Vietnam inflation to top 4%: Standard Chartered
Standard Chartered Bank expected Vietnam’s inflation this year at 4.2%, higher than the central bank’s prediction of less than 4%.
The higher rate was attributed to supply-side factors including rising commodity prices, especially given the current global geopolitical tension, the lender said in a note, adding that demand-push inflationary factors are likely to kick in over the medium run as the economy recovers.
Vietnam’s inflation may jump to 5.5% next year, much higher than the 2021 CPI of 1.84%, which was the lowest in six years, according to the bank.
ADB this month predicted Vietnam’s inflation to hit 3.8% this year and 4% next year, indicating the instability in global oil prices, while HSBC maintained its estimation at 3.7%.
HSBC believed that the possibility of rising inflation would signal a tightened monetary policy. This explained why the bank projected the basic interest rate will rise by 50 basis points in Q3, instead of Q4 as previously forecast.
Regarding GDP, Standard Chartered maintained its 2022 forecast at 6.7%, as economic indicators recover on a large scale. The recovery may accelerate substantially in late Q2/2022 as domestic demand and tourism recover, it added.

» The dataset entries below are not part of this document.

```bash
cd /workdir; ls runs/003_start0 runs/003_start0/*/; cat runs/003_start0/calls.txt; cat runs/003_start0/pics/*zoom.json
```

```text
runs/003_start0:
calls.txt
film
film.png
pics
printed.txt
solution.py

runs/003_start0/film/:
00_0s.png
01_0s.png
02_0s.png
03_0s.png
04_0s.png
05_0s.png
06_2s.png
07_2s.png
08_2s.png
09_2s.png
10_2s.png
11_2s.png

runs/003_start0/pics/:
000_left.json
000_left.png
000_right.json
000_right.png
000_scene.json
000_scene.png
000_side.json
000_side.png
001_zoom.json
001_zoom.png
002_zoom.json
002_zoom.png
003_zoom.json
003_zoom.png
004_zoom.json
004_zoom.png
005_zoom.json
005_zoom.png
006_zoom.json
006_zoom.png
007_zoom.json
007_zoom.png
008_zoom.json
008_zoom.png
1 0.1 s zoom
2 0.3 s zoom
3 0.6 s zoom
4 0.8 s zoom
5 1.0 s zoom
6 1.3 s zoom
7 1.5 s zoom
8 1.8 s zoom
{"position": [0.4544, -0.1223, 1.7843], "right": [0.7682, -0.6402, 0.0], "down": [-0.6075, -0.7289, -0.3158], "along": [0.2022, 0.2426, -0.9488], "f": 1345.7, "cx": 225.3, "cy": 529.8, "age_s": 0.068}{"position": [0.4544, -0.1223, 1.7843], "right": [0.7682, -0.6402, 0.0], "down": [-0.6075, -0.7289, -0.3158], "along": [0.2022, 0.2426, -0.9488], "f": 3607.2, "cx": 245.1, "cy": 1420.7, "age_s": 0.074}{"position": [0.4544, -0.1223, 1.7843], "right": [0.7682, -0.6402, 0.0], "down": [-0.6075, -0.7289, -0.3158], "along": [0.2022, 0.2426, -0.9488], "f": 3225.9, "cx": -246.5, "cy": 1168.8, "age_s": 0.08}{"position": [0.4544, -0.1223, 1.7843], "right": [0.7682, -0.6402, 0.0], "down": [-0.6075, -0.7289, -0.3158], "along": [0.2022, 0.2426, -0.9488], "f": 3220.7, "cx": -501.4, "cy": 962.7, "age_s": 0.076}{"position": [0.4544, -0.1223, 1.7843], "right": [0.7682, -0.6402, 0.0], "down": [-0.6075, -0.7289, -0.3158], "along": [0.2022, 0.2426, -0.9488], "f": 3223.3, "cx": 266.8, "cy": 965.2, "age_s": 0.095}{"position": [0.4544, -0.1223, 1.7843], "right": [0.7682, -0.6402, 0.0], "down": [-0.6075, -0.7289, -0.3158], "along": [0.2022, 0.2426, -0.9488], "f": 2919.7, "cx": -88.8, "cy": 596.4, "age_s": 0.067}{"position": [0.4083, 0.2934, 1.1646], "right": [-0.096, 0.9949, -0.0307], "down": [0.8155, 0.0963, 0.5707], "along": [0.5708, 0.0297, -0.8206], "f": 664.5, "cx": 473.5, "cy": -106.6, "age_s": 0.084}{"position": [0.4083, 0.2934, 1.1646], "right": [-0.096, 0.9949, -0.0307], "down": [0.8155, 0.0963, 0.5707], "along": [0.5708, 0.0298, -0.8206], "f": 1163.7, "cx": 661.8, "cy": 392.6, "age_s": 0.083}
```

World Bank last week lowered Vietnam’s 2022 GDP projection to 5.3% due to challenges in terms of rising Covid-19 infections and the country’s vulnerability to external shocks due to its high economic openness. This estimation is much lower than that of other international institutions.
ADB on Wednesday last week stated that it anticipated Vietnam’s growth rate to converge to its pre-pandemic level of 6.5% in 2022 and 6.7% in 2023 thanks to “high vaccination coverage, the shift to a more flexible pandemic containment approach, expanding trade, and the government’s economic recovery and development program.”
On Thursday the same week, HSBC lowered the country’s economic expansion forecast by 0.3% to 6.2%, due to the impact of the global fuel shortage. Fitch Ratings in a release some days prior estimated the figure at 6.1% in 2022 and 6.3% in 2023, from 2.6% in 2021, led by a recovery in domestic demand, strong exports and high FDI inflows, particularly in the manufacturing sector. Previously, in March, IMF put its forecast at 6.6%.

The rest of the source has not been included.